Als Fahrer kam zunächst Hans-Joachim Stuck, später noch Walter Röhrl und, beim letzten Rennen, Frank Jelinski zum Einsatz.
Der Audi V8 quattro wurde bei Audi in Ingolstadt aufgebaut und unter der Regie des erfolgreichen Audi Tuners Schmidt Motorsport an den Start gebracht.
Das Mindestgewicht des Fahrzeugs wurde zunächst gemäß dem Handicap-Regelement der DTM auf 1220 kg festgesetzt, von der Sportbehörde aber zweimal geändert.

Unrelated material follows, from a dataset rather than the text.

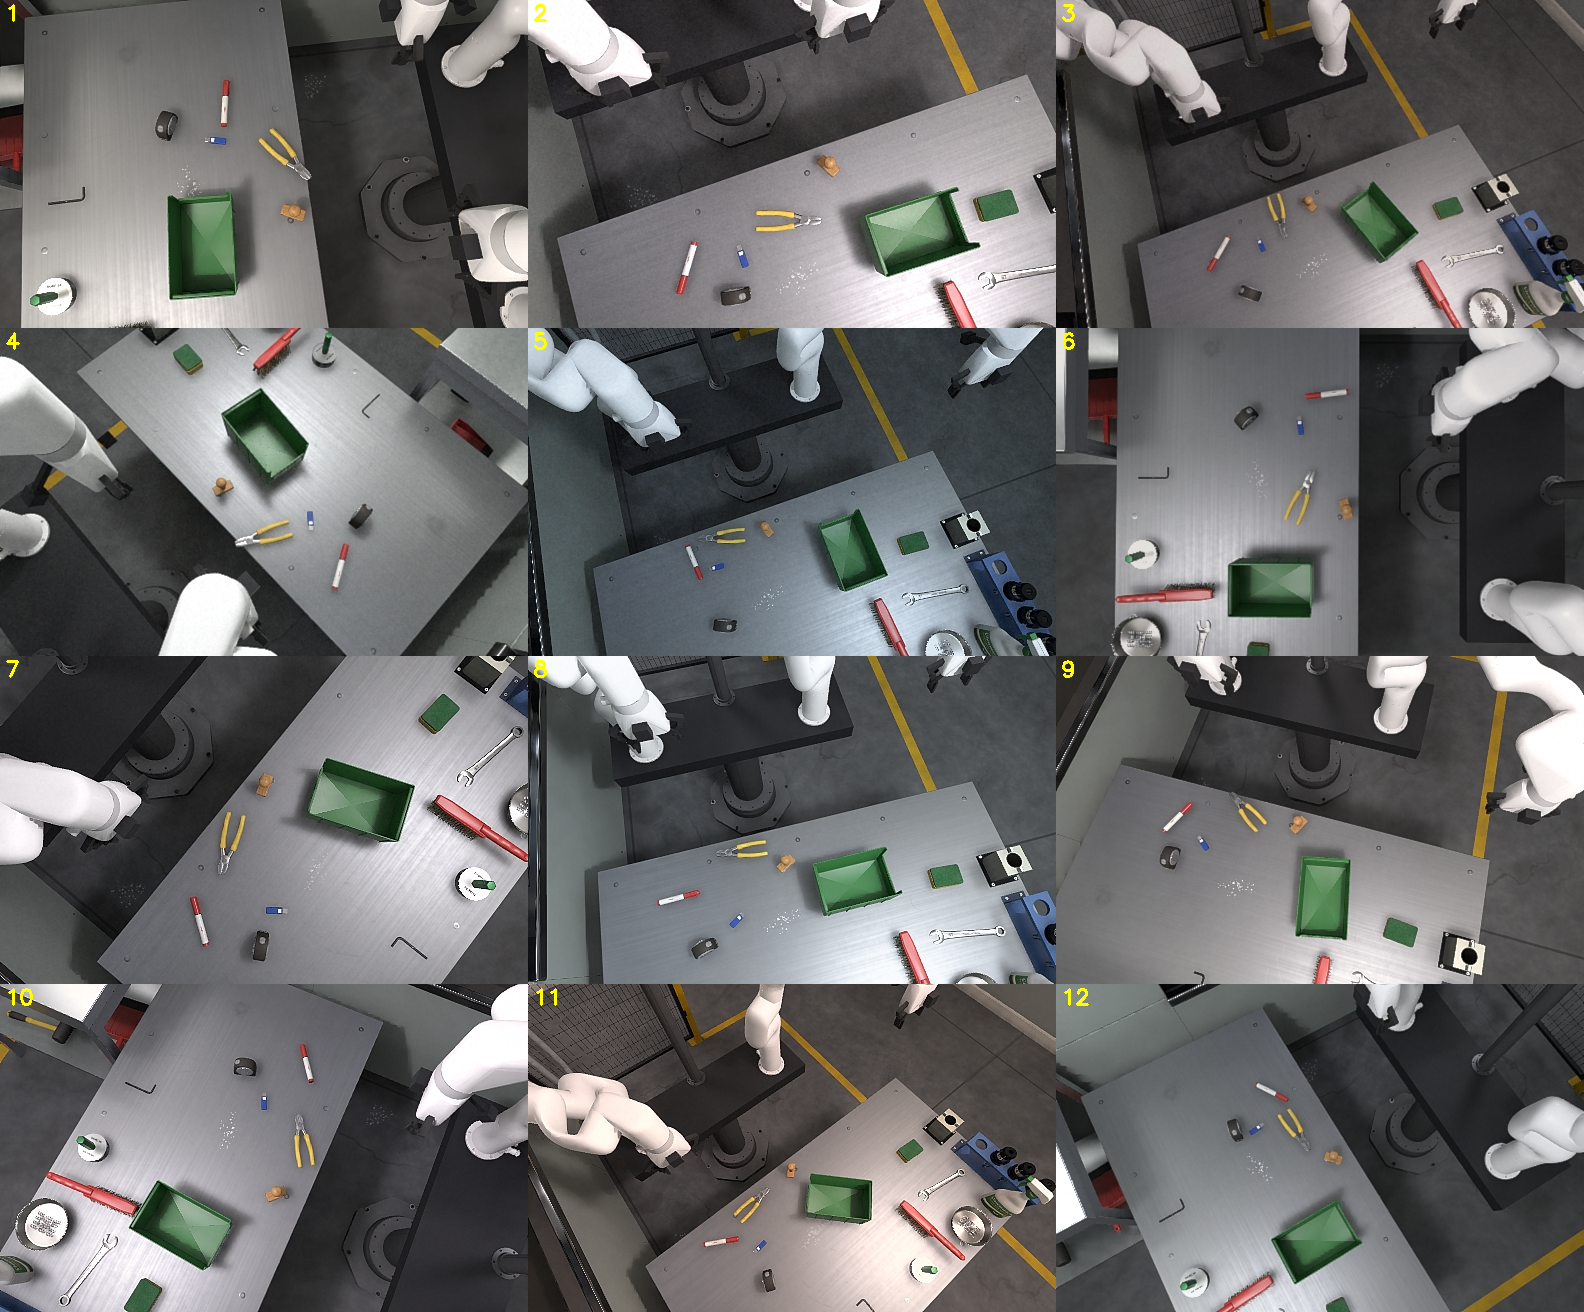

Dem Umweltschutz zuliebe wurde in der DTM mit Lärmbegrenzung, bleifreiem Benzin und, 1990 erstmals, mit Katalysator, gefahren. Hans-Joachim Stuck hatte mit dem Audi V8 quattro in der Saison 1990 bereits fünf Siege gefeiert - mehr als jeder seiner Konkurrenten - während sein Teamkollege Walter Röhrl einen weiteren Audi-Erfolg beisteuerte.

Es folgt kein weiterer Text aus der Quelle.